Le résultat de toute une journée d'étude est la phrase ci-dessus du docteur expert en nutrition affirmant que le monde existe au milieu de l'un des paradoxes les plus dangereux pour l'humanité. Paradoxe lorsque le monde se développe de plus en plus et que l'homme devient de plus en plus faible.
En effet il suffit de regarder les plateaux de riz remplis et colorés des familles vietnamiennes ou les supermarchés et les magasins de restauration rapide qui s'étendnt dans les rues pour expliquer ce paradoxe. Bon c'est bon mais la qualité nutritionnelle réelle que le corps reçoit est un point d'inquiétude.

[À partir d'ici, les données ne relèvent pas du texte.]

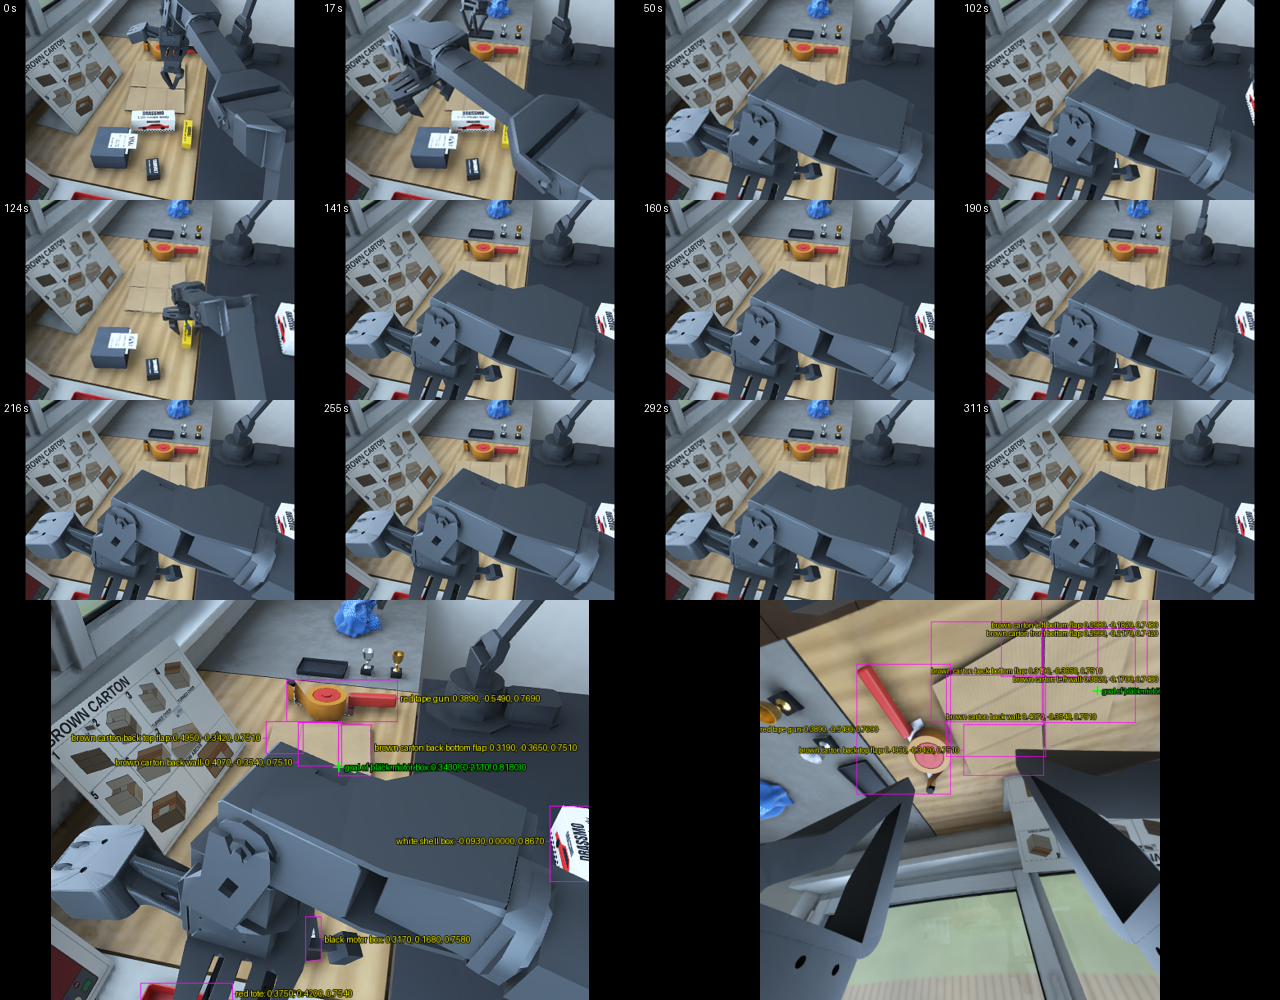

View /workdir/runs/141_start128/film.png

L'histoire des maladies et des types de maladies métaboliques n'est pas seulement un jour ou deux mais un long processus. La raison n'est pas le manque de connaissances nutritionnelles mais la conscience la manière d'aborder et d'accepter les informations. Les livres les cours les tendances'manger propre - vivre en bonne santé' apparaissent de plus en plus. Cependant il existe encore un écart entre la théorie et la réalité que tout le monde n'est pas prêt à franchir.
Regardez les repas quotidiens puis les aliments vendus à côté des portes des écoles le long des trottoirs les produits de la chaîne de supermarchés apportent tous un sentiment de 'fait' immédiat. Mais le sentiment ne reflète pas la valeur. Les calories augmentent rapidement mais les vitamines les minéraux et les fibres ne suffisent pas. En conséquence le corps doit travailler surchargé pour traiter ce qui n'est pas conçu pour être traité régulièrement.
Manger selon les émotions mais le corps vit selon la biologie. Changer les habitudes alimentaires et de vie est facile mais en réalité c'est difficile car cela est lié à la pensée. Ce n'est que lorsque nous sommes tombés dans le cycle de la maladie que nous voyons et changeons que les conséquences à résoudre sont devenues plus lourdes.
Le corps est intrinsèquement équilibré et « rempli » d'une bonne nutrition en échange d'une bonne santé. Fournir régulièrement des types de « calories vides » coûtera très cher.
À l'ère où la nourriture est optimisée pour convenir au goût et non pour la santé la vigilance dans le choix est le dernier bouclier. Le repas d'aujourd'hui ne résout pas seulement la faim-no mais investit à long terme dans sa propre qualité de vie. Pour ne pas tomber dans le paradoxe du corps - la seule chose que nous avons pour vivre.